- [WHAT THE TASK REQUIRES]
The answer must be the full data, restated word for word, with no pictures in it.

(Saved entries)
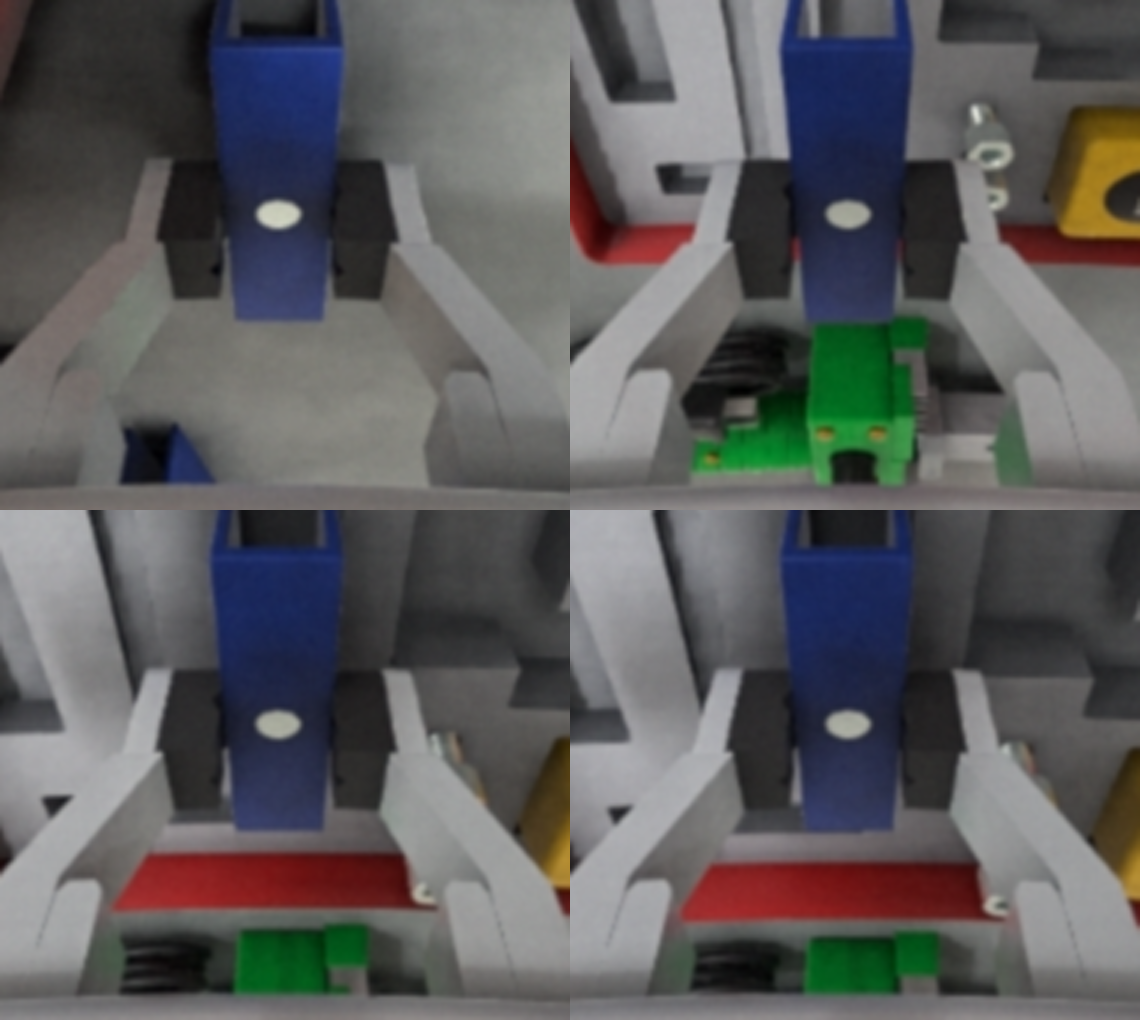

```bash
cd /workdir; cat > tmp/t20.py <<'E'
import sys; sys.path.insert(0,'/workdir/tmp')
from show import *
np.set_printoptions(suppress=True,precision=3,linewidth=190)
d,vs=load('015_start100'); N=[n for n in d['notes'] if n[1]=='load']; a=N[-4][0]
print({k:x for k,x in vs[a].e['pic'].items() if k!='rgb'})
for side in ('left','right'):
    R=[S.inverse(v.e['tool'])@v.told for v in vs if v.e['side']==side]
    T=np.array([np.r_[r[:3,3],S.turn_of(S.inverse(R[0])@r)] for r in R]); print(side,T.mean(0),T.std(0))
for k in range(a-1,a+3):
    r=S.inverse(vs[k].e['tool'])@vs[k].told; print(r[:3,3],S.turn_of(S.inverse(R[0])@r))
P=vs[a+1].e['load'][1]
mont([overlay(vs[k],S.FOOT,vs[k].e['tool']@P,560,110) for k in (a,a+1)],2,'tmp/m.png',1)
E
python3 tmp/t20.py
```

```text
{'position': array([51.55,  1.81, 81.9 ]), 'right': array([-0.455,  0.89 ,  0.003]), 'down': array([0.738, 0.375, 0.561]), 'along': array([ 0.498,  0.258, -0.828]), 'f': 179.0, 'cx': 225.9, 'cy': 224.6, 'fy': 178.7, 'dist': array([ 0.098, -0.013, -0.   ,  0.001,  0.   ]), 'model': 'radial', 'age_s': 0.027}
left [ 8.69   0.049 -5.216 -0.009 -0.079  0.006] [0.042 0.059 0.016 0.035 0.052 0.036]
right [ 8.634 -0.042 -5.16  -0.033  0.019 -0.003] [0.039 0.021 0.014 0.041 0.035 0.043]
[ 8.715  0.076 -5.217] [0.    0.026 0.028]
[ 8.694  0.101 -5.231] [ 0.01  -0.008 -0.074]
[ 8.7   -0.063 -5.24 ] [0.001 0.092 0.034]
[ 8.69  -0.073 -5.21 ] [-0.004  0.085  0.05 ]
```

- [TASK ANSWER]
```bash
cd /workdir; cat > tmp/t20.py <<'E'
import sys; sys.path.insert(0,'/workdir/tmp')
from show import *
np.set_printoptions(suppress=True,precision=3,linewidth=190)
d,vs=load('015_start100'); N=[n for n in d['notes'] if n[1]=='load']; a=N[-4][0]
print({k:x for k,x in vs[a].e['pic'].items() if k!='rgb'})
for side in ('left','right'):
    R=[S.inverse(v.e['tool'])@v.told for v in vs if v.e['side']==side]
    T=np.array([np.r_[r[:3,3],S.turn_of(S.inverse(R[0])@r)] for r in R]); print(side,T.mean(0),T.std(0))
for k in range(a-1,a+3):
    r=S.inverse(vs[k].e['tool'])@vs[k].told; print(r[:3,3],S.turn_of(S.inverse(R[0])@r))
P=vs[a+1].e['load'][1]
mont([overlay(vs[k],S.FOOT,vs[k].e['tool']@P,560,110) for k in (a,a+1)],2,'tmp/m.png',1)
E
python3 tmp/t20.py
```

```text
{'position': array([51.55,  1.81, 81.9 ]), 'right': array([-0.455,  0.89 ,  0.003]), 'down': array([0.738, 0.375, 0.561]), 'along': array([ 0.498,  0.258, -0.828]), 'f': 179.0, 'cx': 225.9, 'cy': 224.6, 'fy': 178.7, 'dist': array([ 0.098, -0.013, -0.   ,  0.001,  0.   ]), 'model': 'radial', 'age_s': 0.027}
left [ 8.69   0.049 -5.216 -0.009 -0.079  0.006] [0.042 0.059 0.016 0.035 0.052 0.036]
right [ 8.634 -0.042 -5.16  -0.033  0.019 -0.003] [0.039 0.021 0.014 0.041 0.035 0.043]
[ 8.715  0.076 -5.217] [0.    0.026 0.028]
[ 8.694  0.101 -5.231] [ 0.01  -0.008 -0.074]
[ 8.7   -0.063 -5.24 ] [0.001 0.092 0.034]
[ 8.69  -0.073 -5.21 ] [-0.004  0.085  0.05 ]
```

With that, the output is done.